Mientras se preparaba un café con leche hirviendo, y le agregaba azúcar de a cucharadas, pensaba en los antecedentes familiares sobre pérdida de memoria. No recordó nada. Ningún caso de Alzheimer, ningún caso como el que le había ocurrido. En algún momento pensó en llamar a su familia, pero ya no recordaba la existencia de los teléfonos, y mucho menos cómo tecleando unos números conseguiría hablar con su tía Mar, o su primo Roque.
Totalmente confiado de que no había nada con él, el escritor disfrutó de su café, bebiéndolo de a sorbos mientras se preguntaba casi inocentemente para qué serviría ese aro tan particular que se hallaba en un lado de su tasa.
A la última gota de café sintió de nuevo desesperación. Se había acabado, y quería más, pero no recordaba ni la más minúscula parte de cómo hacer eso que estaba bebiendo. ¿Café?

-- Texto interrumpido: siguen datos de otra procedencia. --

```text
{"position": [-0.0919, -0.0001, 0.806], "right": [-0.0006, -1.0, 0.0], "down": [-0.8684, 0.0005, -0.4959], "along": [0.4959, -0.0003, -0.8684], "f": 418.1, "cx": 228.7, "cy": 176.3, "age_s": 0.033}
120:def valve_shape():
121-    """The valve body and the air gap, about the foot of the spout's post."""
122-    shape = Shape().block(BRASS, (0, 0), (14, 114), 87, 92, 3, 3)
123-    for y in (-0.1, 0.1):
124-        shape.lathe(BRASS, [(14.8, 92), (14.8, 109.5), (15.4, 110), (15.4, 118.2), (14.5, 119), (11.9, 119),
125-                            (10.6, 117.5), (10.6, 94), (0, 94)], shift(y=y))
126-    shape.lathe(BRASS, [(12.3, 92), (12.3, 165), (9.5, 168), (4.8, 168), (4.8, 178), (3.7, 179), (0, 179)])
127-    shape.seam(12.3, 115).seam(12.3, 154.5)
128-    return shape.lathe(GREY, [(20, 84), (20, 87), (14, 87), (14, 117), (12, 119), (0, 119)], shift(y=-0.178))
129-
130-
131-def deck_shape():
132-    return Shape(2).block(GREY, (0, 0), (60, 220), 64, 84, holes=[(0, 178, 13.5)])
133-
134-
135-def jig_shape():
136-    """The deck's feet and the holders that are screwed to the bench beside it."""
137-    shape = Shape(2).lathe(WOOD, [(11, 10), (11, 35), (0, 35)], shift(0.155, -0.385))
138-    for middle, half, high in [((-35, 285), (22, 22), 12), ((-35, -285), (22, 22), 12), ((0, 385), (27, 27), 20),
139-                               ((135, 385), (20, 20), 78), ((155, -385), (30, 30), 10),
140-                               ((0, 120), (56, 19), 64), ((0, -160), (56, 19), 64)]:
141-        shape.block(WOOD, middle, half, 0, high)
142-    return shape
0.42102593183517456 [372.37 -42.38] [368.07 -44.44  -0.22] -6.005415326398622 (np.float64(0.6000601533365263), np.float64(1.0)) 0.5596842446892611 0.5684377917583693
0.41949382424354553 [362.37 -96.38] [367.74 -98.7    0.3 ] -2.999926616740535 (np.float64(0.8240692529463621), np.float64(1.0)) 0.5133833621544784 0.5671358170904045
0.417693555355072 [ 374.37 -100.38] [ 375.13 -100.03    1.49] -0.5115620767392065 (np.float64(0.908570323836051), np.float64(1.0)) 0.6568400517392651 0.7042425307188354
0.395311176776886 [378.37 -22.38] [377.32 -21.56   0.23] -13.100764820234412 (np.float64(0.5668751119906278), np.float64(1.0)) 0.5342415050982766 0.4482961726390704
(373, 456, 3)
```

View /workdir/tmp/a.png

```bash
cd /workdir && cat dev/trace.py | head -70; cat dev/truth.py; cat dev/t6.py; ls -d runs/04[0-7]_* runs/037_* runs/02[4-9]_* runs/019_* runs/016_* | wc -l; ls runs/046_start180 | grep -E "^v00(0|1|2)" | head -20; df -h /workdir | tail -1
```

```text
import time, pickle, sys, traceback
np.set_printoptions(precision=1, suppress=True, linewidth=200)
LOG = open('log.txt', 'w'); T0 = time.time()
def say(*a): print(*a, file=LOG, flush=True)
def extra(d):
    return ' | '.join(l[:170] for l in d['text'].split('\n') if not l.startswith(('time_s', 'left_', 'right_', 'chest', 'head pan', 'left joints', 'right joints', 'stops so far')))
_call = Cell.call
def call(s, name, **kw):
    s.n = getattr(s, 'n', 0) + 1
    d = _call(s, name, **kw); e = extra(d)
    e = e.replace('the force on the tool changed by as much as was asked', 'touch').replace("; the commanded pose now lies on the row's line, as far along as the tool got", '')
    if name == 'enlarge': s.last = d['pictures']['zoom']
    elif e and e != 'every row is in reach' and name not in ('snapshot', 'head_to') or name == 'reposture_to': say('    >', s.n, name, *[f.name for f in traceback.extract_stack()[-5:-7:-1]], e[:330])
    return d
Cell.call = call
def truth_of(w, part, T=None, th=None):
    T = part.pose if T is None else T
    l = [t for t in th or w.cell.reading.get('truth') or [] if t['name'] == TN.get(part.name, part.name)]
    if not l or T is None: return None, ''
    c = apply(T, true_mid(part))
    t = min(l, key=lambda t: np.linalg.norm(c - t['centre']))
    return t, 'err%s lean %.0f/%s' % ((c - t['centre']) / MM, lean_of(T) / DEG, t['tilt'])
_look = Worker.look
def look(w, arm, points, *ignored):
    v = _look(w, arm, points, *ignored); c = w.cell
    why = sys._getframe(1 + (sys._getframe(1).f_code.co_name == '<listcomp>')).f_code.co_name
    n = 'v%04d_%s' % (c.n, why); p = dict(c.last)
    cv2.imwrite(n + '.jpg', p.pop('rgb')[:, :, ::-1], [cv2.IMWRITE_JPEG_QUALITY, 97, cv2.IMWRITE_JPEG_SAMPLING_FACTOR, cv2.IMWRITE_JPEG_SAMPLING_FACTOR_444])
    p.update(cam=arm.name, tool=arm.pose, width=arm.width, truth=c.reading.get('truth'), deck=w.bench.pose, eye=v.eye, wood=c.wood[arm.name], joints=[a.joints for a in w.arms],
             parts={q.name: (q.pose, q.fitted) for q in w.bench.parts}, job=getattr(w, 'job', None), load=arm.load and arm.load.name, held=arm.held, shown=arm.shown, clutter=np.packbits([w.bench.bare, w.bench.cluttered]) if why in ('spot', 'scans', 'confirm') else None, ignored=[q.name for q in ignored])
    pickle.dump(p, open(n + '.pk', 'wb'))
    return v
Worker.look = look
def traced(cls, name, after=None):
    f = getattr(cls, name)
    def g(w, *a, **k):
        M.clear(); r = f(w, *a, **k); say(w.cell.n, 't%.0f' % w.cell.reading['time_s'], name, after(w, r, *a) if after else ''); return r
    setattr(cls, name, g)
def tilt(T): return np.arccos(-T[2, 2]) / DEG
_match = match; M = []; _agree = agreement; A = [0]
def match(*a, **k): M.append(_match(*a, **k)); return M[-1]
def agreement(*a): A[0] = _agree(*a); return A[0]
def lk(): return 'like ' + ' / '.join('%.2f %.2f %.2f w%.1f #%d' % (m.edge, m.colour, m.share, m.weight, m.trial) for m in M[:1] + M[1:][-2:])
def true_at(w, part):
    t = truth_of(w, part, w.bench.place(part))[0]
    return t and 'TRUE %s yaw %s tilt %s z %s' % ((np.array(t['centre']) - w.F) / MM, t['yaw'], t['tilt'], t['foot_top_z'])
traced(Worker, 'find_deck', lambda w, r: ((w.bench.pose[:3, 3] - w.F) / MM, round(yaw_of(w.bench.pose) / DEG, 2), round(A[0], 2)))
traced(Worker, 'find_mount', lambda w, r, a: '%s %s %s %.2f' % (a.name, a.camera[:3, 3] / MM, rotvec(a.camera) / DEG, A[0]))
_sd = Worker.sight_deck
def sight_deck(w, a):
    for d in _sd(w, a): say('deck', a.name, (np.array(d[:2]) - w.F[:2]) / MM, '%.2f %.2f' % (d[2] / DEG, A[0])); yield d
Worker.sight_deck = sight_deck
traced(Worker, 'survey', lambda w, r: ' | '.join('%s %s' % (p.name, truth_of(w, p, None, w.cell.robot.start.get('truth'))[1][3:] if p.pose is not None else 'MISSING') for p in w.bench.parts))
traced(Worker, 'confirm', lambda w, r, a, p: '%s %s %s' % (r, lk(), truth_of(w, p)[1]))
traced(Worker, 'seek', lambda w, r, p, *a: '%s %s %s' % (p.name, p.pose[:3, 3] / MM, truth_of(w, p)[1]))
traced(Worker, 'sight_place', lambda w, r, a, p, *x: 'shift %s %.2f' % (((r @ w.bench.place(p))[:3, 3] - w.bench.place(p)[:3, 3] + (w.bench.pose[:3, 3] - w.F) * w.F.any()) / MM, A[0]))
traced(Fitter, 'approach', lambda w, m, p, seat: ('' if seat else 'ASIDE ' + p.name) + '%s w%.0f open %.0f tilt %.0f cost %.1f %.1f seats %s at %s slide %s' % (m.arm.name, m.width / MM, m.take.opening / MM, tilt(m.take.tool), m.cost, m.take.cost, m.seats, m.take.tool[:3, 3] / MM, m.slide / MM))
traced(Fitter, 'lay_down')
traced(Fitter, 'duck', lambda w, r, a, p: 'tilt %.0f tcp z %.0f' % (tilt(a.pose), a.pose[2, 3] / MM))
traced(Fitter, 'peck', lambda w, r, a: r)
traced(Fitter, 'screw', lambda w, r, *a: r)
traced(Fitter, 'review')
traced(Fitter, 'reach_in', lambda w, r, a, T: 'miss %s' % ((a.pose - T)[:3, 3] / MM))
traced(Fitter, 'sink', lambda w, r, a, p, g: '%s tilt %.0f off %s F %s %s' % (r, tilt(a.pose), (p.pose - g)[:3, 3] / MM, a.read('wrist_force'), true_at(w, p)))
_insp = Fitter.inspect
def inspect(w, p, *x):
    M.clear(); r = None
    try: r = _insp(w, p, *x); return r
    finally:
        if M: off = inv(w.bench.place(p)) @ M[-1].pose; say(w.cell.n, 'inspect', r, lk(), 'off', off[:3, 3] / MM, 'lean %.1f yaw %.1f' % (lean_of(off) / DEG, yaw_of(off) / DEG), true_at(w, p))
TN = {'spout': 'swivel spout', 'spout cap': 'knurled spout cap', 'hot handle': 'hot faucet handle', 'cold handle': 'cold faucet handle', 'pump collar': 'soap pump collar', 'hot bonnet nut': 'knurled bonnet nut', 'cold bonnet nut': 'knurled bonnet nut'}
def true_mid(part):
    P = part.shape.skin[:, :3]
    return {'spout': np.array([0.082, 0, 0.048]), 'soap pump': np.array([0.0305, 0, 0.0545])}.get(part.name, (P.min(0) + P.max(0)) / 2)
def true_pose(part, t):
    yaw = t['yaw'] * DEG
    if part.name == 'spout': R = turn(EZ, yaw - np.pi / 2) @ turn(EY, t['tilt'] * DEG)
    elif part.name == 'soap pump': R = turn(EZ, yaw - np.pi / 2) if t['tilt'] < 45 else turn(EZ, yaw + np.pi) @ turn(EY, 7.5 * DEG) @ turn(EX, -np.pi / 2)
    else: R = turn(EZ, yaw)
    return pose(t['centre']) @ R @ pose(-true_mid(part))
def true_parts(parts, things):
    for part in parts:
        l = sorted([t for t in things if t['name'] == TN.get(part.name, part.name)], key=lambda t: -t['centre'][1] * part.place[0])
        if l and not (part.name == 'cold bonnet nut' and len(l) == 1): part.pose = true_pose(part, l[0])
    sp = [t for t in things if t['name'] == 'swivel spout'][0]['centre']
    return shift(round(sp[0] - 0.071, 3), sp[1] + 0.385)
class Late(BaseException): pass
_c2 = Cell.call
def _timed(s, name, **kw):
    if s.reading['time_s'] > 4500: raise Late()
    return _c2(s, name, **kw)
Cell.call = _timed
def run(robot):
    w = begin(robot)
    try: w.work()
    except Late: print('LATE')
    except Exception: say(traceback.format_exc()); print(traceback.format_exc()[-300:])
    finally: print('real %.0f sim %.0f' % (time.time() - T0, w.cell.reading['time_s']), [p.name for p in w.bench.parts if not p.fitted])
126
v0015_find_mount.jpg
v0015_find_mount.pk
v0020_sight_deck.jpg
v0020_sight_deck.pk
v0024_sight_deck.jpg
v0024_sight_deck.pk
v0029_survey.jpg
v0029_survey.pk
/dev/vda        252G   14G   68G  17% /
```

Arrastró los pies de nuevo, de aquí para allá, tomándose del cabello cada tanto cuando los nervios lo invadían, pero haciendo uso de su racionalidad para respirar profundo y creer que todo era simplemente un juego de su mente. Dentro de un cajón, buscó lápiz y papel, y con algunos garabatos medio entendibles, escribió todos los datos que consideró importantes, e incluyó lo que en algún momento fuera su identificación. Al final, puso la fecha de lo que creía sería el día de mañana, y en un acto de lo que creyó racionalidad, se impuso a si mismo que debía dormir. Total, a las nueve de la noche ya se tiene algo de sueño, pensó.
En la mañana, el deseo de limpiarse fue superior a cualquier cosa, y habiéndose olvidado de lo ocurrido el día anterior, sin preocupaciones se levantó de la cama, caminó descalzo hasta la ducha y se abandonó por unos minutos bajo el agua. Al salir, miró de lado a lado, y por instinto más que por recuerdo, busco algo con que retirarse el agua de encima. Por suerte, tomó la única toalla disponible, y después la abandonó en el suelo del baño.
No sintió ningún pudor por andar desnudo por toda la casa. No recordaba ya qué significaba estar desnudo. Simplemente no podía quitarse más de encima lo que llevaba ahora mismo.
Cuando pasó de largo por el lado de la cama, tomó la pequeña hoja que el mismo había escrito, y solo pudo ver líneas y líneas sin sentido. Se ofuscó. Tuvo un recuerdo, y entendió solo por un instante lo que estaba allí escrito. Luego, tal como vino, se fue, pero dejó tras de si una sensación de amargura por ignorancia y frustración que enloquecieron y desataron la furia animal del escritor.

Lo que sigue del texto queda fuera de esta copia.